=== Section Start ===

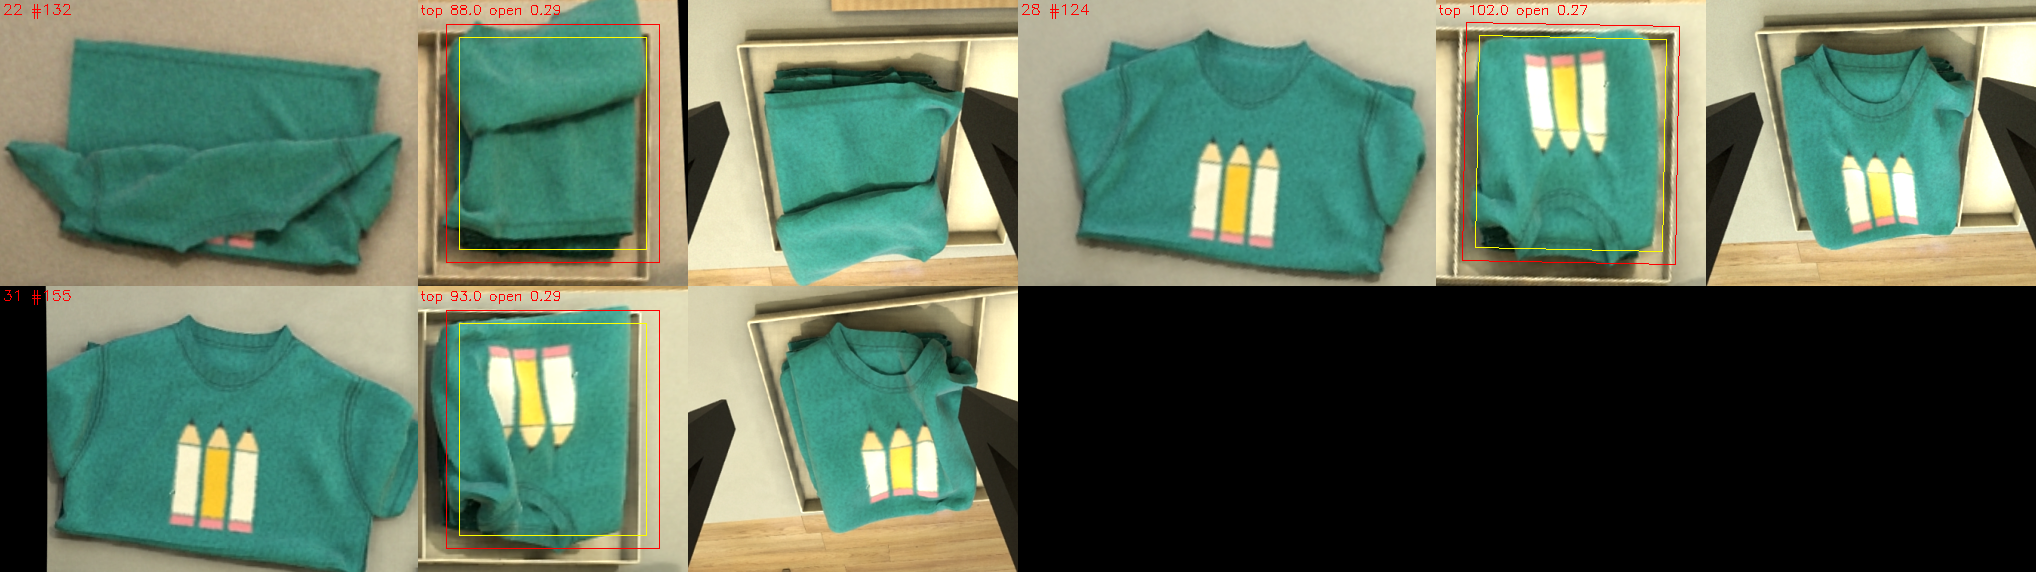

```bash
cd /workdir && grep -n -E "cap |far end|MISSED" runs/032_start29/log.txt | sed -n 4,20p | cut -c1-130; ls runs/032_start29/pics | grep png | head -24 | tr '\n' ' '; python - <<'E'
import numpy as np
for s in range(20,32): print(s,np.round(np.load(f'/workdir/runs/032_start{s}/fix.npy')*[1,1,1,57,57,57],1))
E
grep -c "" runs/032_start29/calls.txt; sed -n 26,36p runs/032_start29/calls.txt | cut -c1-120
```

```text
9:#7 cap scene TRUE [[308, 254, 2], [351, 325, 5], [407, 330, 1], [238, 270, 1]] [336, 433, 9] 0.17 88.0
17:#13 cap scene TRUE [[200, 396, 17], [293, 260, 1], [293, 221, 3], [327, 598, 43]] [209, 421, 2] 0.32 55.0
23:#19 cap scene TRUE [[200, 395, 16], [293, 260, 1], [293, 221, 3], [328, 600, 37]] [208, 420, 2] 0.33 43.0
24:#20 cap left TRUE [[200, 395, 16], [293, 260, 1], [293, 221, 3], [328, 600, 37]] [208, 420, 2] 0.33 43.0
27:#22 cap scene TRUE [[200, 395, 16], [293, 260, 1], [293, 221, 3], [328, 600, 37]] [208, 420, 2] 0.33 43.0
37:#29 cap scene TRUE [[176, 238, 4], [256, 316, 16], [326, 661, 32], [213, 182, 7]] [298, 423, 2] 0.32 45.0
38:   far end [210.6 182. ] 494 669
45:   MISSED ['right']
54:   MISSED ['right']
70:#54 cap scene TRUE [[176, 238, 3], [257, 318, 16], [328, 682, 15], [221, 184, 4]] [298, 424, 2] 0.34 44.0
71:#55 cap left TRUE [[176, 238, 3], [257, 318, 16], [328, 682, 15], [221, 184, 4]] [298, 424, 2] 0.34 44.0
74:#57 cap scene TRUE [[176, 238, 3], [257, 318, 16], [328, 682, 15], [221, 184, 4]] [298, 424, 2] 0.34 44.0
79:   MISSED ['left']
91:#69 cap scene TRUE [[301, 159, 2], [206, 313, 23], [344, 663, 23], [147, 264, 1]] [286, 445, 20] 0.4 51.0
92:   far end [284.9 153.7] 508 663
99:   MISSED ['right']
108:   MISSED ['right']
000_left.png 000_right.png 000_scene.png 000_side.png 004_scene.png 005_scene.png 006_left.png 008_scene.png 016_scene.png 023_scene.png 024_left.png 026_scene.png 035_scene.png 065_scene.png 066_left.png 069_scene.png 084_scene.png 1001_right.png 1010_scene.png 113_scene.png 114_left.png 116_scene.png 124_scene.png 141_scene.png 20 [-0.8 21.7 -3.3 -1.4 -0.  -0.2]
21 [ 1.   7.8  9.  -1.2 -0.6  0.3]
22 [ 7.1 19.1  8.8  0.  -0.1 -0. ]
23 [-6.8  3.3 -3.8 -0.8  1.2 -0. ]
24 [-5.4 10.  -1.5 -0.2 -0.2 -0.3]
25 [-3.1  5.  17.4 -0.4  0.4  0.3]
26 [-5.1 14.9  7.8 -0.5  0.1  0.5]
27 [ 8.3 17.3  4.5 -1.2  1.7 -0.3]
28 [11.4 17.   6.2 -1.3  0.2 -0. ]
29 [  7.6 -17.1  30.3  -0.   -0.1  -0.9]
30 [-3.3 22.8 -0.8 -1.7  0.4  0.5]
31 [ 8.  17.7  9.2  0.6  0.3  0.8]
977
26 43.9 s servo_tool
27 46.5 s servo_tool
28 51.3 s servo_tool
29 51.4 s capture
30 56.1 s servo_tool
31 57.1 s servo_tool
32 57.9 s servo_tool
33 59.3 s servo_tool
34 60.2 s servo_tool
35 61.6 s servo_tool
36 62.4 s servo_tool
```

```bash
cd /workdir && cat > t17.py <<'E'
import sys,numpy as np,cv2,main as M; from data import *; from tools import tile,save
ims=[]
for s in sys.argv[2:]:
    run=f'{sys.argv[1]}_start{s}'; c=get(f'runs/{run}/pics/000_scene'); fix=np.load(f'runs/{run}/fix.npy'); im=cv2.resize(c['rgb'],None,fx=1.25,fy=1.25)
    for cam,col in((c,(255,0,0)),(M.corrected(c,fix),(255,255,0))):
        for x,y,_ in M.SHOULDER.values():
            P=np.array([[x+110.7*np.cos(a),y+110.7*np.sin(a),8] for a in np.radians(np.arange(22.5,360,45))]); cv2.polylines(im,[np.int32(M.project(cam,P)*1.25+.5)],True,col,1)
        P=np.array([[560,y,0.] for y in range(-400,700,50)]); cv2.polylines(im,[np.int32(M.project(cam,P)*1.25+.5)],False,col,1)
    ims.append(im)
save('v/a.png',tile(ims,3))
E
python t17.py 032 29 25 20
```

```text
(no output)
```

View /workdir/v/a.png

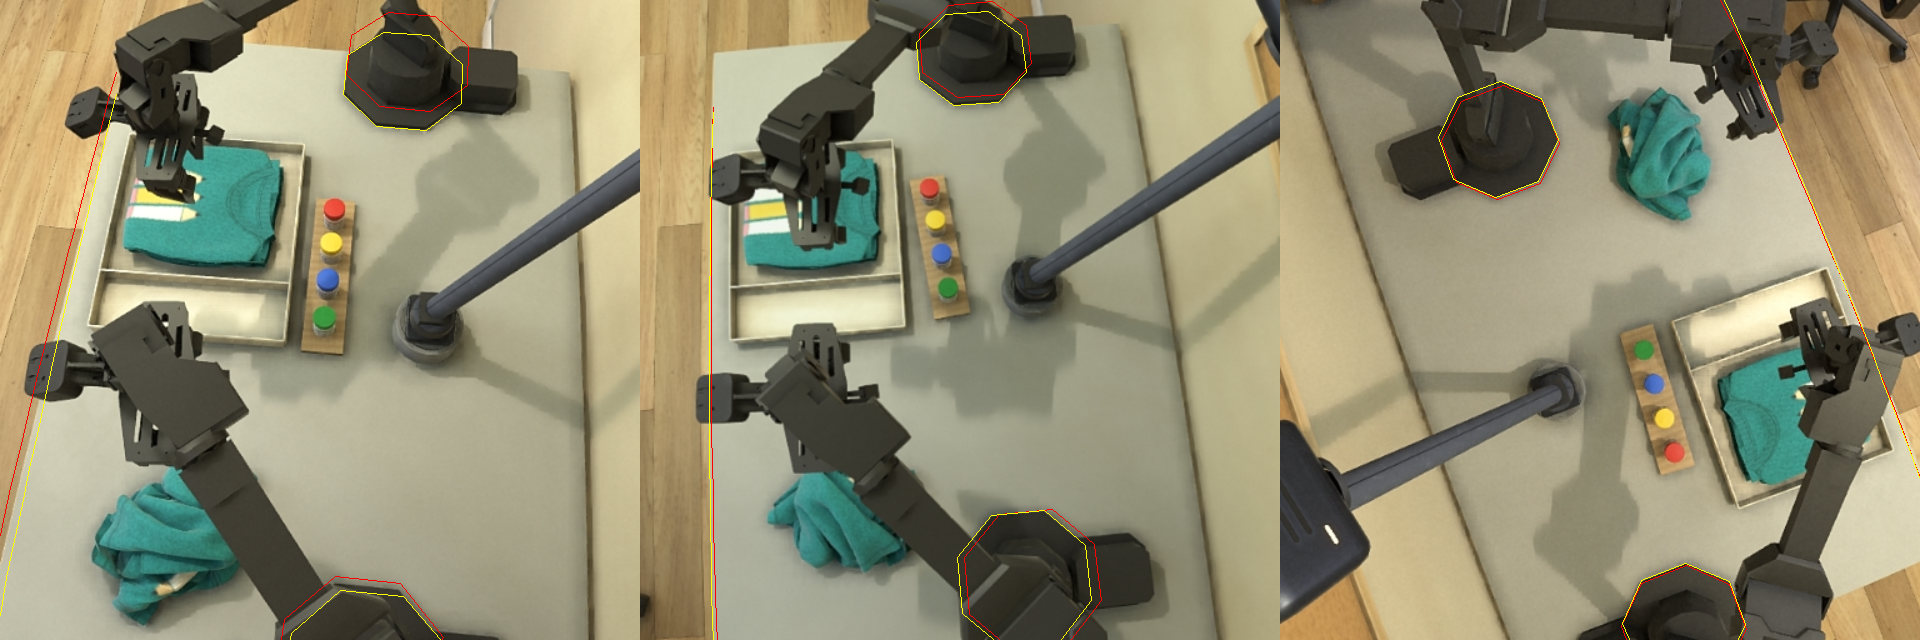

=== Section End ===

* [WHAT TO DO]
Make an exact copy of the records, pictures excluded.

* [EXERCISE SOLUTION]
```bash
cd /workdir && grep -n -E "cap |far end|MISSED" runs/032_start29/log.txt | sed -n 4,20p | cut -c1-130; ls runs/032_start29/pics | grep png | head -24 | tr '\n' ' '; python - <<'E'
import numpy as np
for s in range(20,32): print(s,np.round(np.load(f'/workdir/runs/032_start{s}/fix.npy')*[1,1,1,57,57,57],1))
E
grep -c "" runs/032_start29/calls.txt; sed -n 26,36p runs/032_start29/calls.txt | cut -c1-120
```

```text
9:#7 cap scene TRUE [[308, 254, 2], [351, 325, 5], [407, 330, 1], [238, 270, 1]] [336, 433, 9] 0.17 88.0
17:#13 cap scene TRUE [[200, 396, 17], [293, 260, 1], [293, 221, 3], [327, 598, 43]] [209, 421, 2] 0.32 55.0
23:#19 cap scene TRUE [[200, 395, 16], [293, 260, 1], [293, 221, 3], [328, 600, 37]] [208, 420, 2] 0.33 43.0
24:#20 cap left TRUE [[200, 395, 16], [293, 260, 1], [293, 221, 3], [328, 600, 37]] [208, 420, 2] 0.33 43.0
27:#22 cap scene TRUE [[200, 395, 16], [293, 260, 1], [293, 221, 3], [328, 600, 37]] [208, 420, 2] 0.33 43.0
37:#29 cap scene TRUE [[176, 238, 4], [256, 316, 16], [326, 661, 32], [213, 182, 7]] [298, 423, 2] 0.32 45.0
38:   far end [210.6 182. ] 494 669
45:   MISSED ['right']
54:   MISSED ['right']
70:#54 cap scene TRUE [[176, 238, 3], [257, 318, 16], [328, 682, 15], [221, 184, 4]] [298, 424, 2] 0.34 44.0
71:#55 cap left TRUE [[176, 238, 3], [257, 318, 16], [328, 682, 15], [221, 184, 4]] [298, 424, 2] 0.34 44.0
74:#57 cap scene TRUE [[176, 238, 3], [257, 318, 16], [328, 682, 15], [221, 184, 4]] [298, 424, 2] 0.34 44.0
79:   MISSED ['left']
91:#69 cap scene TRUE [[301, 159, 2], [206, 313, 23], [344, 663, 23], [147, 264, 1]] [286, 445, 20] 0.4 51.0
92:   far end [284.9 153.7] 508 663
99:   MISSED ['right']
108:   MISSED ['right']
000_left.png 000_right.png 000_scene.png 000_side.png 004_scene.png 005_scene.png 006_left.png 008_scene.png 016_scene.png 023_scene.png 024_left.png 026_scene.png 035_scene.png 065_scene.png 066_left.png 069_scene.png 084_scene.png 1001_right.png 1010_scene.png 113_scene.png 114_left.png 116_scene.png 124_scene.png 141_scene.png 20 [-0.8 21.7 -3.3 -1.4 -0.  -0.2]
21 [ 1.   7.8  9.  -1.2 -0.6  0.3]
22 [ 7.1 19.1  8.8  0.  -0.1 -0. ]
23 [-6.8  3.3 -3.8 -0.8  1.2 -0. ]
24 [-5.4 10.  -1.5 -0.2 -0.2 -0.3]
25 [-3.1  5.  17.4 -0.4  0.4  0.3]
26 [-5.1 14.9  7.8 -0.5  0.1  0.5]
27 [ 8.3 17.3  4.5 -1.2  1.7 -0.3]
28 [11.4 17.   6.2 -1.3  0.2 -0. ]
29 [  7.6 -17.1  30.3  -0.   -0.1  -0.9]
30 [-3.3 22.8 -0.8 -1.7  0.4  0.5]
31 [ 8.  17.7  9.2  0.6  0.3  0.8]
977
26 43.9 s servo_tool
27 46.5 s servo_tool
28 51.3 s servo_tool
29 51.4 s capture
30 56.1 s servo_tool
31 57.1 s servo_tool
32 57.9 s servo_tool
33 59.3 s servo_tool
34 60.2 s servo_tool
35 61.6 s servo_tool
36 62.4 s servo_tool
```

```bash
cd /workdir && cat > t17.py <<'E'
import sys,numpy as np,cv2,main as M; from data import *; from tools import tile,save
ims=[]
for s in sys.argv[2:]:
    run=f'{sys.argv[1]}_start{s}'; c=get(f'runs/{run}/pics/000_scene'); fix=np.load(f'runs/{run}/fix.npy'); im=cv2.resize(c['rgb'],None,fx=1.25,fy=1.25)
    for cam,col in((c,(255,0,0)),(M.corrected(c,fix),(255,255,0))):
        for x,y,_ in M.SHOULDER.values():
            P=np.array([[x+110.7*np.cos(a),y+110.7*np.sin(a),8] for a in np.radians(np.arange(22.5,360,45))]); cv2.polylines(im,[np.int32(M.project(cam,P)*1.25+.5)],True,col,1)
        P=np.array([[560,y,0.] for y in range(-400,700,50)]); cv2.polylines(im,[np.int32(M.project(cam,P)*1.25+.5)],False,col,1)
    ims.append(im)
save('v/a.png',tile(ims,3))
E
python t17.py 032 29 25 20
```

```text
(no output)
```

View /workdir/v/a.png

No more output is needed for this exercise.